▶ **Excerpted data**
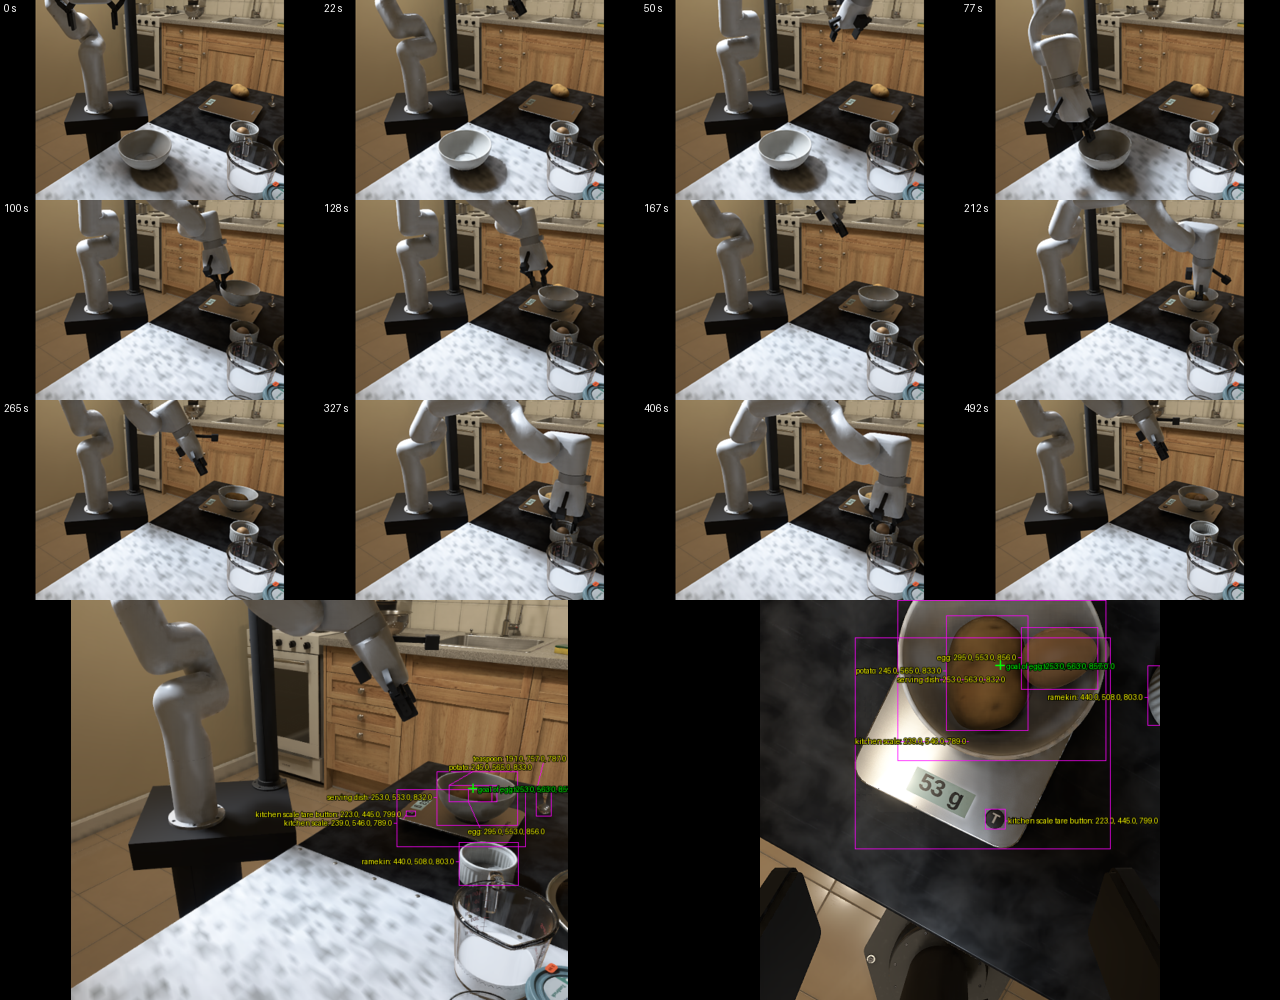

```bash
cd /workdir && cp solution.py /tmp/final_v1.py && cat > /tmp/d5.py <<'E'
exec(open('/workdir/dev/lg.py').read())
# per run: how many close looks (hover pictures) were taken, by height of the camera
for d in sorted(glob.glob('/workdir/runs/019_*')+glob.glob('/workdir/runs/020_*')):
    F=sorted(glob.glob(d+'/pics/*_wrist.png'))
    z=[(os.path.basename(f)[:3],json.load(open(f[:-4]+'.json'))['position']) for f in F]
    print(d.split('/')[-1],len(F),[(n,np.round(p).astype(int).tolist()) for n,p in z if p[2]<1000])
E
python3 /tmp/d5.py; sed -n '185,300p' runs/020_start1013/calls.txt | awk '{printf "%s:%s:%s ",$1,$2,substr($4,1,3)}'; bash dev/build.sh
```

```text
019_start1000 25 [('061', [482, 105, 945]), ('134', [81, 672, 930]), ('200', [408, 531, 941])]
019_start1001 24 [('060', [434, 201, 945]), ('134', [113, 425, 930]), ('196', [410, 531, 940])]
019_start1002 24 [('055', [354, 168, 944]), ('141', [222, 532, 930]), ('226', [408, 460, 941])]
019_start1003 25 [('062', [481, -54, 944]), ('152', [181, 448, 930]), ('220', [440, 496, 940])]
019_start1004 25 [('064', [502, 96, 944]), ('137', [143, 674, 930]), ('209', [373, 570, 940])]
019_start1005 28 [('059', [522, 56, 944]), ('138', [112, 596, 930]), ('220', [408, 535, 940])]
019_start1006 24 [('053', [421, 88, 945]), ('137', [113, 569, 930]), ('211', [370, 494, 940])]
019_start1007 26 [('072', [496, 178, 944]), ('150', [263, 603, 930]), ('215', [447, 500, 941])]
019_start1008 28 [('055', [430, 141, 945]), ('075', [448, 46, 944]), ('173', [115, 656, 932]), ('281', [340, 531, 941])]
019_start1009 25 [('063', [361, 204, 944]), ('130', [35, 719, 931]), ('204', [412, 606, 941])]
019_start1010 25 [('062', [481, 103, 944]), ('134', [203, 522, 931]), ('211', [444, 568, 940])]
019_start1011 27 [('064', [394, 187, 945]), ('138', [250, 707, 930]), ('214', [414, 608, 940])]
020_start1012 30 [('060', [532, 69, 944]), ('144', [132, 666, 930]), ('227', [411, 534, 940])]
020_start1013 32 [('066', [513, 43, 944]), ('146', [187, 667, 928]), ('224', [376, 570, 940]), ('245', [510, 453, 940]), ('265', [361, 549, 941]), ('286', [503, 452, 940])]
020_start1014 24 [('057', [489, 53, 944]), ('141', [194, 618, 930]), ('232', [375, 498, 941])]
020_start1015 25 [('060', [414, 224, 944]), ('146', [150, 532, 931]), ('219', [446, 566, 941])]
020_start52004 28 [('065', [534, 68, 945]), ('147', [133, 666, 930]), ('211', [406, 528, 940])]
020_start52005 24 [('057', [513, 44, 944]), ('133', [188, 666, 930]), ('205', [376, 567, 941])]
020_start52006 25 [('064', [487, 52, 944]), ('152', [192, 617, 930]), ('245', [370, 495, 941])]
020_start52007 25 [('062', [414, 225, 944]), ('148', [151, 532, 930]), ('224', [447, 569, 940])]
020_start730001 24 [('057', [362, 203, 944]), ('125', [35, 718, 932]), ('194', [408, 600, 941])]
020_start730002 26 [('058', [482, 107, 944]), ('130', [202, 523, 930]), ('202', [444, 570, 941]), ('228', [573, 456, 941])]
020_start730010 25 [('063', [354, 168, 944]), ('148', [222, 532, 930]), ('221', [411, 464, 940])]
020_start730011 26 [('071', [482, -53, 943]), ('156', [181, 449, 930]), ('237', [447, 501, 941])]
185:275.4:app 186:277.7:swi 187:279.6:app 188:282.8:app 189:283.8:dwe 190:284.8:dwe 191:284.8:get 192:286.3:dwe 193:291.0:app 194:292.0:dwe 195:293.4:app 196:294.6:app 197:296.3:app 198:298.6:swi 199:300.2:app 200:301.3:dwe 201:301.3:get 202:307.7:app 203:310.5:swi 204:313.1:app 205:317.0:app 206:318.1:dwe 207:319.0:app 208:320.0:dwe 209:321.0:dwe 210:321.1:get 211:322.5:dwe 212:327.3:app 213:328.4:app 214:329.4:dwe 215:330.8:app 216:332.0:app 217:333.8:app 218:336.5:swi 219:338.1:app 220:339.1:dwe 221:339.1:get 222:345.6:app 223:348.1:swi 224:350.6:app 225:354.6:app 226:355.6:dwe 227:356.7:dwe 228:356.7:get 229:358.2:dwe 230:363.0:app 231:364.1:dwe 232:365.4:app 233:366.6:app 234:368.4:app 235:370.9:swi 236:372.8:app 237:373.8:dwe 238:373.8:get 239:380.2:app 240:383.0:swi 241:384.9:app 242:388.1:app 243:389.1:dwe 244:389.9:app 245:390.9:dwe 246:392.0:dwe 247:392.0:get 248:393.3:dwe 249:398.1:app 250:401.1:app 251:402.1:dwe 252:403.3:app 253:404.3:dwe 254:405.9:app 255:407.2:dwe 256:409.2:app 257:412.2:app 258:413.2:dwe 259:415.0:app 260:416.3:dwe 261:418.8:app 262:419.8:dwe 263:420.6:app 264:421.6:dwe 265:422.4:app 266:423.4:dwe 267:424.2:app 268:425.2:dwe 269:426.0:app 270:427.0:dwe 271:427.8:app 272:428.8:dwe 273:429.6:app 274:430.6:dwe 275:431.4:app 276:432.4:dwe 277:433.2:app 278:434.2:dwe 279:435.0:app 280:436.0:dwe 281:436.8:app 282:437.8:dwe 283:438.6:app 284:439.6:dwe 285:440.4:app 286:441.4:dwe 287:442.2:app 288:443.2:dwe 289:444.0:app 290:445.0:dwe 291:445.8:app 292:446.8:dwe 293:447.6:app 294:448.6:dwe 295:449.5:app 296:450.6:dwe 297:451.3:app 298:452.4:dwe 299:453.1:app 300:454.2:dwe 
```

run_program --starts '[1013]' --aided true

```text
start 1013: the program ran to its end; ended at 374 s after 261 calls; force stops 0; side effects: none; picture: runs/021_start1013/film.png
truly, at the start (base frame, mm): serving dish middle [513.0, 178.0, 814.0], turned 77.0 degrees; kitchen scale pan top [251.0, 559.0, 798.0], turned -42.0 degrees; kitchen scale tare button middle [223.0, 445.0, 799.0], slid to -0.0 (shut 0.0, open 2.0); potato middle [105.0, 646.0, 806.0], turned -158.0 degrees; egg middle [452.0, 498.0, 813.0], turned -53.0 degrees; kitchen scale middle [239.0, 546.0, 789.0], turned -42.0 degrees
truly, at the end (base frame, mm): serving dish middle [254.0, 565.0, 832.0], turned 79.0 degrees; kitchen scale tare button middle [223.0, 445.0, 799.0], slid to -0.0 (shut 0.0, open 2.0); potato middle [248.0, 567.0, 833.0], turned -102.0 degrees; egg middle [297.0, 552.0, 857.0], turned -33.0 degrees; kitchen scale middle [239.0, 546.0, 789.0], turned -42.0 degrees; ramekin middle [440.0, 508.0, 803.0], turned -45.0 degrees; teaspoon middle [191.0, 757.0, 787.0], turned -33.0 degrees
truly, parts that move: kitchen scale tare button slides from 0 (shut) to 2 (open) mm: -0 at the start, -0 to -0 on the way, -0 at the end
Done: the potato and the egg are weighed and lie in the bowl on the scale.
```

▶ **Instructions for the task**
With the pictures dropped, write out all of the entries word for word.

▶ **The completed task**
```bash
cd /workdir && cp solution.py /tmp/final_v1.py && cat > /tmp/d5.py <<'E'
exec(open('/workdir/dev/lg.py').read())
# per run: how many close looks (hover pictures) were taken, by height of the camera
for d in sorted(glob.glob('/workdir/runs/019_*')+glob.glob('/workdir/runs/020_*')):
    F=sorted(glob.glob(d+'/pics/*_wrist.png'))
    z=[(os.path.basename(f)[:3],json.load(open(f[:-4]+'.json'))['position']) for f in F]
    print(d.split('/')[-1],len(F),[(n,np.round(p).astype(int).tolist()) for n,p in z if p[2]<1000])
E
python3 /tmp/d5.py; sed -n '185,300p' runs/020_start1013/calls.txt | awk '{printf "%s:%s:%s ",$1,$2,substr($4,1,3)}'; bash dev/build.sh
```

```text
019_start1000 25 [('061', [482, 105, 945]), ('134', [81, 672, 930]), ('200', [408, 531, 941])]
019_start1001 24 [('060', [434, 201, 945]), ('134', [113, 425, 930]), ('196', [410, 531, 940])]
019_start1002 24 [('055', [354, 168, 944]), ('141', [222, 532, 930]), ('226', [408, 460, 941])]
019_start1003 25 [('062', [481, -54, 944]), ('152', [181, 448, 930]), ('220', [440, 496, 940])]
019_start1004 25 [('064', [502, 96, 944]), ('137', [143, 674, 930]), ('209', [373, 570, 940])]
019_start1005 28 [('059', [522, 56, 944]), ('138', [112, 596, 930]), ('220', [408, 535, 940])]
019_start1006 24 [('053', [421, 88, 945]), ('137', [113, 569, 930]), ('211', [370, 494, 940])]
019_start1007 26 [('072', [496, 178, 944]), ('150', [263, 603, 930]), ('215', [447, 500, 941])]
019_start1008 28 [('055', [430, 141, 945]), ('075', [448, 46, 944]), ('173', [115, 656, 932]), ('281', [340, 531, 941])]
019_start1009 25 [('063', [361, 204, 944]), ('130', [35, 719, 931]), ('204', [412, 606, 941])]
019_start1010 25 [('062', [481, 103, 944]), ('134', [203, 522, 931]), ('211', [444, 568, 940])]
019_start1011 27 [('064', [394, 187, 945]), ('138', [250, 707, 930]), ('214', [414, 608, 940])]
020_start1012 30 [('060', [532, 69, 944]), ('144', [132, 666, 930]), ('227', [411, 534, 940])]
020_start1013 32 [('066', [513, 43, 944]), ('146', [187, 667, 928]), ('224', [376, 570, 940]), ('245', [510, 453, 940]), ('265', [361, 549, 941]), ('286', [503, 452, 940])]
020_start1014 24 [('057', [489, 53, 944]), ('141', [194, 618, 930]), ('232', [375, 498, 941])]
020_start1015 25 [('060', [414, 224, 944]), ('146', [150, 532, 931]), ('219', [446, 566, 941])]
020_start52004 28 [('065', [534, 68, 945]), ('147', [133, 666, 930]), ('211', [406, 528, 940])]
020_start52005 24 [('057', [513, 44, 944]), ('133', [188, 666, 930]), ('205', [376, 567, 941])]
020_start52006 25 [('064', [487, 52, 944]), ('152', [192, 617, 930]), ('245', [370, 495, 941])]
020_start52007 25 [('062', [414, 225, 944]), ('148', [151, 532, 930]), ('224', [447, 569, 940])]
020_start730001 24 [('057', [362, 203, 944]), ('125', [35, 718, 932]), ('194', [408, 600, 941])]
020_start730002 26 [('058', [482, 107, 944]), ('130', [202, 523, 930]), ('202', [444, 570, 941]), ('228', [573, 456, 941])]
020_start730010 25 [('063', [354, 168, 944]), ('148', [222, 532, 930]), ('221', [411, 464, 940])]
020_start730011 26 [('071', [482, -53, 943]), ('156', [181, 449, 930]), ('237', [447, 501, 941])]
185:275.4:app 186:277.7:swi 187:279.6:app 188:282.8:app 189:283.8:dwe 190:284.8:dwe 191:284.8:get 192:286.3:dwe 193:291.0:app 194:292.0:dwe 195:293.4:app 196:294.6:app 197:296.3:app 198:298.6:swi 199:300.2:app 200:301.3:dwe 201:301.3:get 202:307.7:app 203:310.5:swi 204:313.1:app 205:317.0:app 206:318.1:dwe 207:319.0:app 208:320.0:dwe 209:321.0:dwe 210:321.1:get 211:322.5:dwe 212:327.3:app 213:328.4:app 214:329.4:dwe 215:330.8:app 216:332.0:app 217:333.8:app 218:336.5:swi 219:338.1:app 220:339.1:dwe 221:339.1:get 222:345.6:app 223:348.1:swi 224:350.6:app 225:354.6:app 226:355.6:dwe 227:356.7:dwe 228:356.7:get 229:358.2:dwe 230:363.0:app 231:364.1:dwe 232:365.4:app 233:366.6:app 234:368.4:app 235:370.9:swi 236:372.8:app 237:373.8:dwe 238:373.8:get 239:380.2:app 240:383.0:swi 241:384.9:app 242:388.1:app 243:389.1:dwe 244:389.9:app 245:390.9:dwe 246:392.0:dwe 247:392.0:get 248:393.3:dwe 249:398.1:app 250:401.1:app 251:402.1:dwe 252:403.3:app 253:404.3:dwe 254:405.9:app 255:407.2:dwe 256:409.2:app 257:412.2:app 258:413.2:dwe 259:415.0:app 260:416.3:dwe 261:418.8:app 262:419.8:dwe 263:420.6:app 264:421.6:dwe 265:422.4:app 266:423.4:dwe 267:424.2:app 268:425.2:dwe 269:426.0:app 270:427.0:dwe 271:427.8:app 272:428.8:dwe 273:429.6:app 274:430.6:dwe 275:431.4:app 276:432.4:dwe 277:433.2:app 278:434.2:dwe 279:435.0:app 280:436.0:dwe 281:436.8:app 282:437.8:dwe 283:438.6:app 284:439.6:dwe 285:440.4:app 286:441.4:dwe 287:442.2:app 288:443.2:dwe 289:444.0:app 290:445.0:dwe 291:445.8:app 292:446.8:dwe 293:447.6:app 294:448.6:dwe 295:449.5:app 296:450.6:dwe 297:451.3:app 298:452.4:dwe 299:453.1:app 300:454.2:dwe 
```

run_program --starts '[1013]' --aided true

```text
start 1013: the program ran to its end; ended at 374 s after 261 calls; force stops 0; side effects: none; picture: runs/021_start1013/film.png
truly, at the start (base frame, mm): serving dish middle [513.0, 178.0, 814.0], turned 77.0 degrees; kitchen scale pan top [251.0, 559.0, 798.0], turned -42.0 degrees; kitchen scale tare button middle [223.0, 445.0, 799.0], slid to -0.0 (shut 0.0, open 2.0); potato middle [105.0, 646.0, 806.0], turned -158.0 degrees; egg middle [452.0, 498.0, 813.0], turned -53.0 degrees; kitchen scale middle [239.0, 546.0, 789.0], turned -42.0 degrees
truly, at the end (base frame, mm): serving dish middle [254.0, 565.0, 832.0], turned 79.0 degrees; kitchen scale tare button middle [223.0, 445.0, 799.0], slid to -0.0 (shut 0.0, open 2.0); potato middle [248.0, 567.0, 833.0], turned -102.0 degrees; egg middle [297.0, 552.0, 857.0], turned -33.0 degrees; kitchen scale middle [239.0, 546.0, 789.0], turned -42.0 degrees; ramekin middle [440.0, 508.0, 803.0], turned -45.0 degrees; teaspoon middle [191.0, 757.0, 787.0], turned -33.0 degrees
truly, parts that move: kitchen scale tare button slides from 0 (shut) to 2 (open) mm: -0 at the start, -0 to -0 on the way, -0 at the end
Done: the potato and the egg are weighed and lie in the bowl on the scale.
```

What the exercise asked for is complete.